Combine expressions with logical operators to test multiple session attributes in a single rule, and use nested expressions to implement more than two branches in a chaining rule. Use the alternate syntax SessionAttributes('age_of_user.Age') to avoid a processing error if the referenced session attribute does not exist.

You can also apply chaining rule expressions to all the context variables supported by the Handlebars feature including UserInfo fields, Settings fields, and more. For a list of available variables, see the Handlebars section in GitHub repository.

Identify the next document using its QID value instead of a question using a string that starts with QID:: followed by the QID value of the document, for example, a rule that evaluates to QID::Admin001 will chain to item Admin.001.

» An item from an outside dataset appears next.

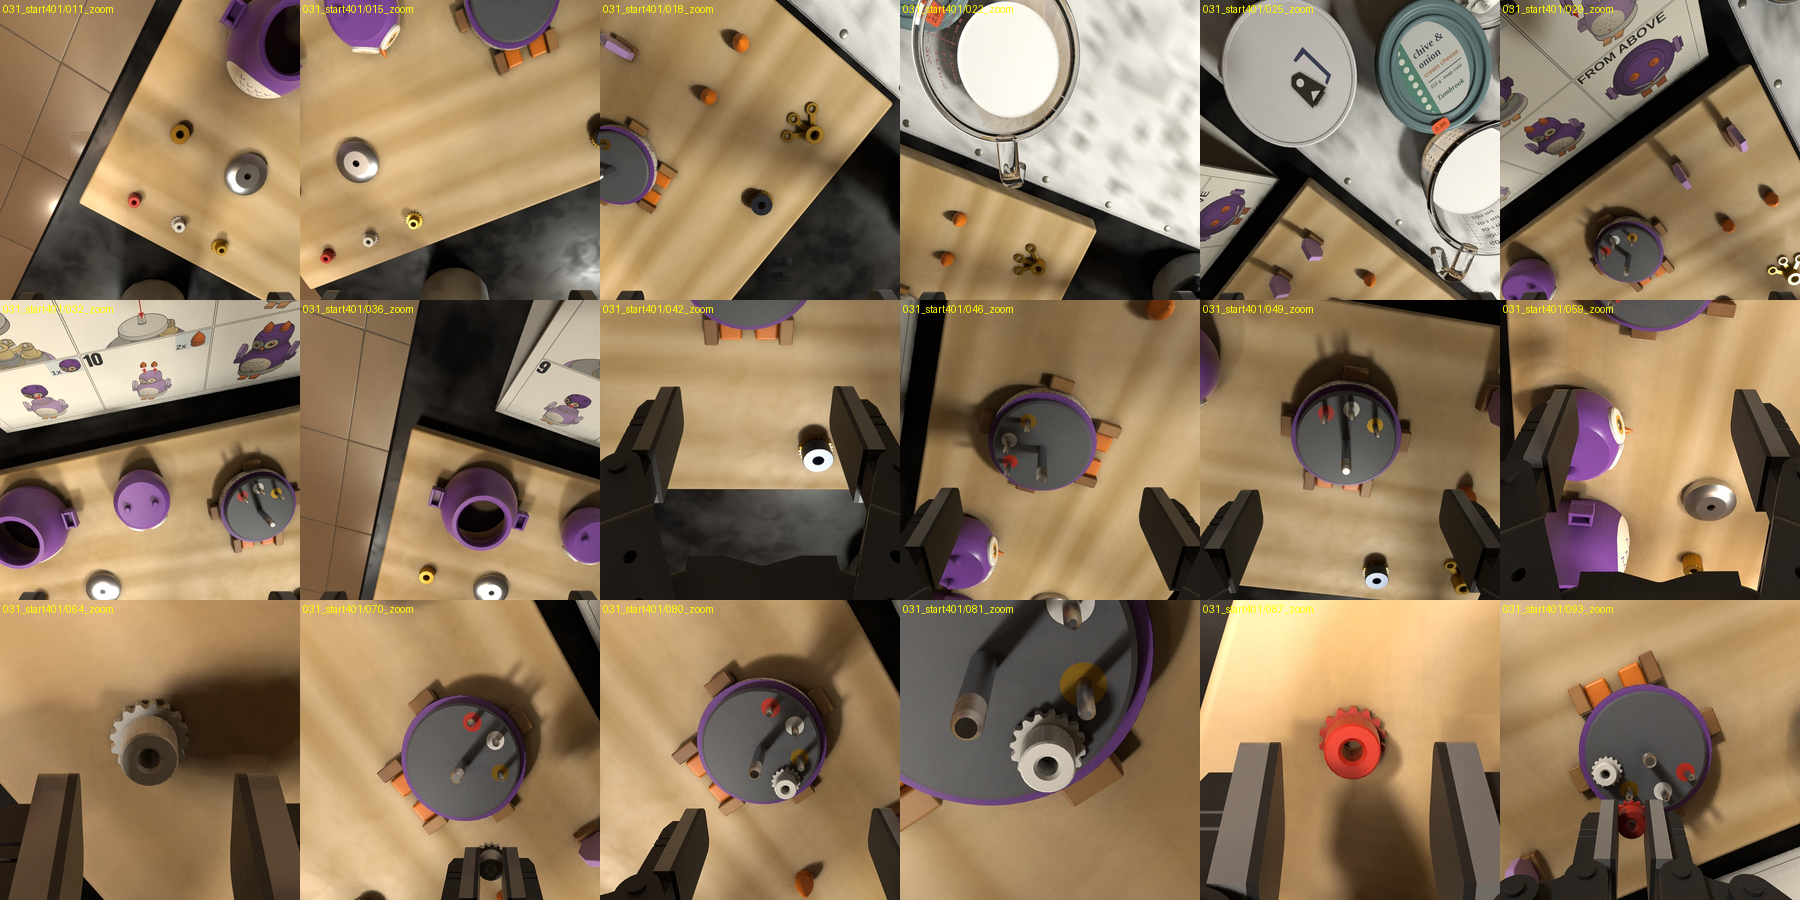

You can optionally specify an AWS Lambda function instead of a JavaScript expression when you need to evaluate complex chaining rule logic. Your Lambda function is invoked with the full user request context and should evaluate and return the next question as a simple string. Alternatively, the Lambda function may return an event object where the event.req.question key was updated to specify the next question – by returning an event object, your chaining rule Lambda function can modify session attributes, similar to Lambda hooks. Use Lambda functions to implement chaining rules that require complex logic and data lookup. A chaining rule Lambda function name must start with the letters “QNA”, and is specified in the Document Chaining:Chaining Rule field as Lambda::FunctionNameOrARN.

Note

If the chaining rule has an error, the solution will return the message, “Unfortunately I encountered an error when searching for your answer. Please ask me again later.”